お兄さん、誕生日プレゼントをありがとうございます。私、泣いちゃいました。


私、自分の辞書がほしかったんです。図書館の辞書は大きくて重くて、それに持ち出し禁止なのです。


これからはもっと洗練(今、辞書を引いて覚えました)した単語を使って、スペルも間違えないで手紙が書けます。


そうそう、誕生会の続きです。

デザートの話ですが、柿クッキーでした。この間、庭の柿を使ったクッキーで、中に、チョコレートチップがはいっていました。

おいしかったけど、本当は少しがっかりしたんです。ストロベリーケーキを期待していたから。でも、いちごの季節じゃないし、仕方ないですよね。私、諦めはよいほうです。


お兄さんの誕生日はいつですか?

もう手紙を書き始めて長いのに、聞いたことがなかったと気づきました。私って、いつまでも子どもで自己中心的ですよね。


このところ、よく辞書を引いています。辞書の匂いって、大好きです。もう癖になりそうで、友達のアルベルクに鼻の上が黒いよ、って言われちゃいました。


食いしん坊のリゼット




ジョミナイ兄さん、私は泣いています。


でも、お兄さんが戦場から飛んできてくれたとしても、私は会いません。


このことを書こうかどうか迷ったのですが、思い切って書きます。

もしお兄さんがこの手紙を読んだら、「なんて不潔な女子だ」とがっかりすることでしょう。


私の髪は真っ黒で、量も多く、何度か「きれいだ」と言われたことがあります。だから、私、髪には少し自信があったんです。


でも、私にはフケという悩みがあります。それが最近ますますひどくなってきたんです。


服に落ちたり、知らずにぼりぼり掻いていたりして、友達から注意されることもありました。恥ずかしいのでずっと秘密にしていたのですが、もう限界で、院長に相談しました。

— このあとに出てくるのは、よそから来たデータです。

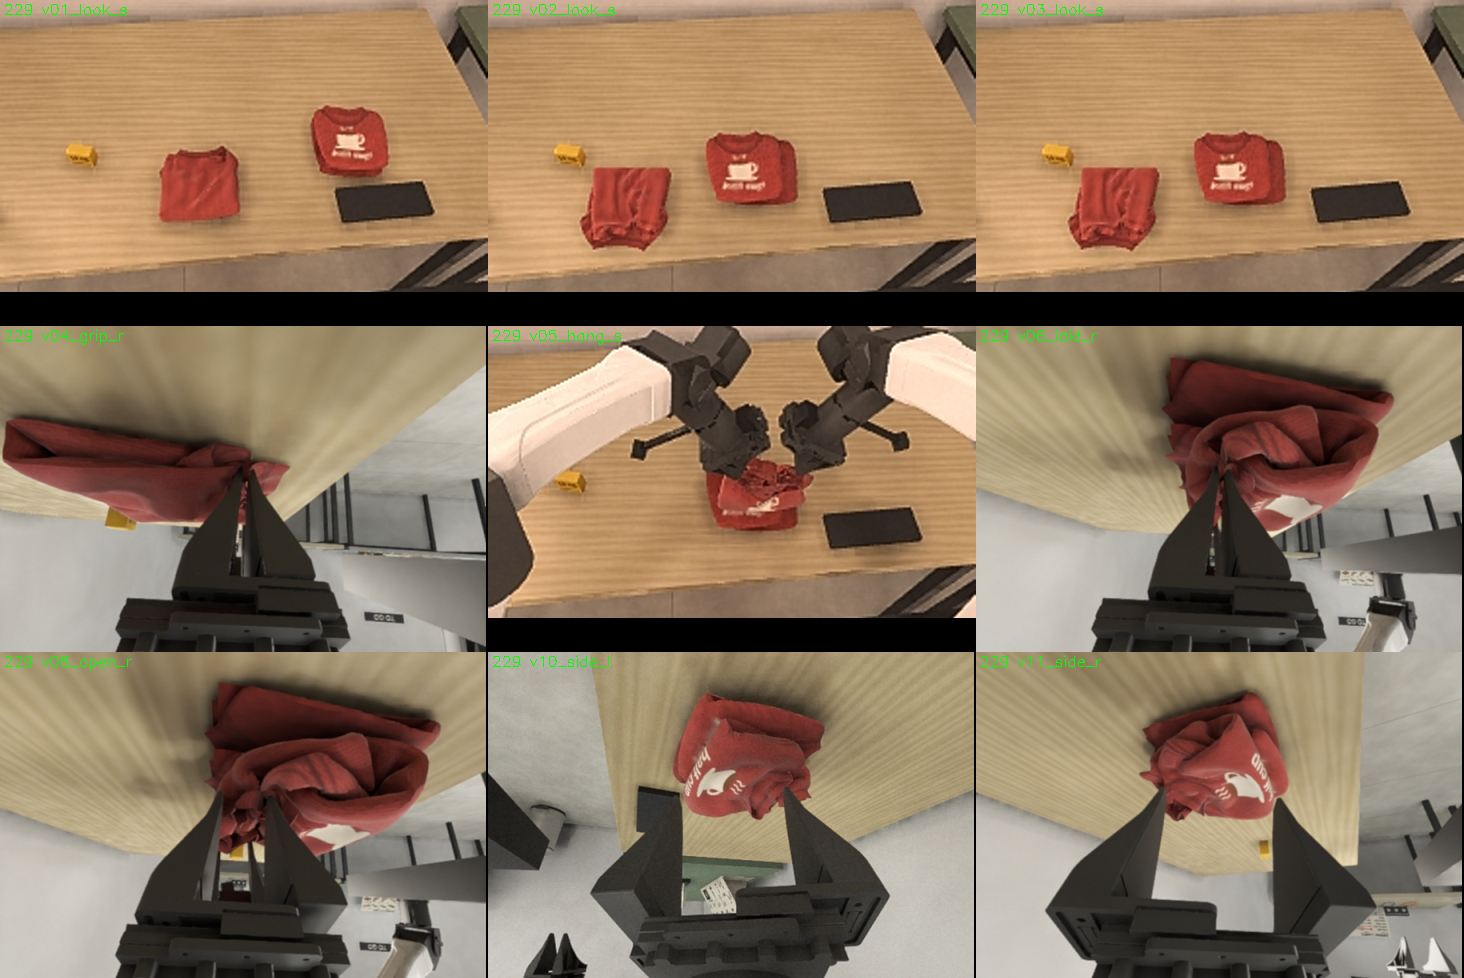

すると院長が修道院の禿げた老医師のところに連れて行きました。彼は私の髪をじょきじょき切って、「この髪、くれるか」と言って、瓶にはいった軟膏を無料でくれました。


だから、今の私は丸坊主です。

その頭に、その軟膏を毎日、塗っています。

でも、その軟膏は前に転んだときにもらったものと同じで(絶対そうです)、あまり効果がありません。



絶望的な丸坊主のリゼット




ジョミナイ兄さん、


高価な軟膏をありがとうございます。値段は知りませんが、絶対に高いものだと思います。だって、たった二回塗っただけで効果が現れたんです。きゃっ。


フケがうそみたいに消えていきました。急に、世界が明るくなりました。みんな、いい人に見えてきました。

これまでの悩みは何だったんでしょう。

お兄さんに、また助けてもらいました。


友達で耳の後ろや背中がかゆい子に塗ったら、すぐに治りました。

今、孤児院のみんなで使っています。


この間、ある男爵夫妻が、養女を探しに孤児院に来ました。


多くの里親は小さな男子を望むのですが、夫妻が探していたのは十四、十五歳の元気な女子です。きゃっ。


夫妻は、大切な娘を亡くして、長い間立ち直れなかったそうですが、今度、養女を迎えようと決心したのだそうです。

孤児院には五十人ほどの子供がいますが、条件に合うのは六人だけでした。


孤児なら誰でも、こういう家族を望みます。

私は十五歳で、孤児院一の元気な女子だから、チャンス到来。私にもお母さんができるかもしれないと思うと、眠れなかったです。


でも、面会の前に、鏡を見てがっかりしました。

誰が、こんな男子みたいな女子を望むでしょうか。

やはり選ばれたのは、顔もきれいで髪も長い、いつもおとなしいシェナでした。

私が夫妻だとしても、シェナを選ぶでしょう。


シェナは孤児院を出る前夜、私のベッドに来て、一緒に寝ました。

あの子はおとなしいけれど、芯の強い子です。シェナは私みたいな騒がしい子が嫌いで、一度「あんたは、お調子者」と言われたことがあります。本当だから仕方がないと思っていたら、そのうちにだんだんと親しくなりました。


シェナは明日から、ひとりになるのが怖いと泣きました

だから、私が言ったのです。

「シェナ、もし、私が選ばれてあなたが残るのと、あなたが選ばれて私が残るのと、どちらがいい?」


シェナは正直だから、あの男爵夫妻のところに行くのがいいと答えて、私をハグして、笑顔になって眠りました。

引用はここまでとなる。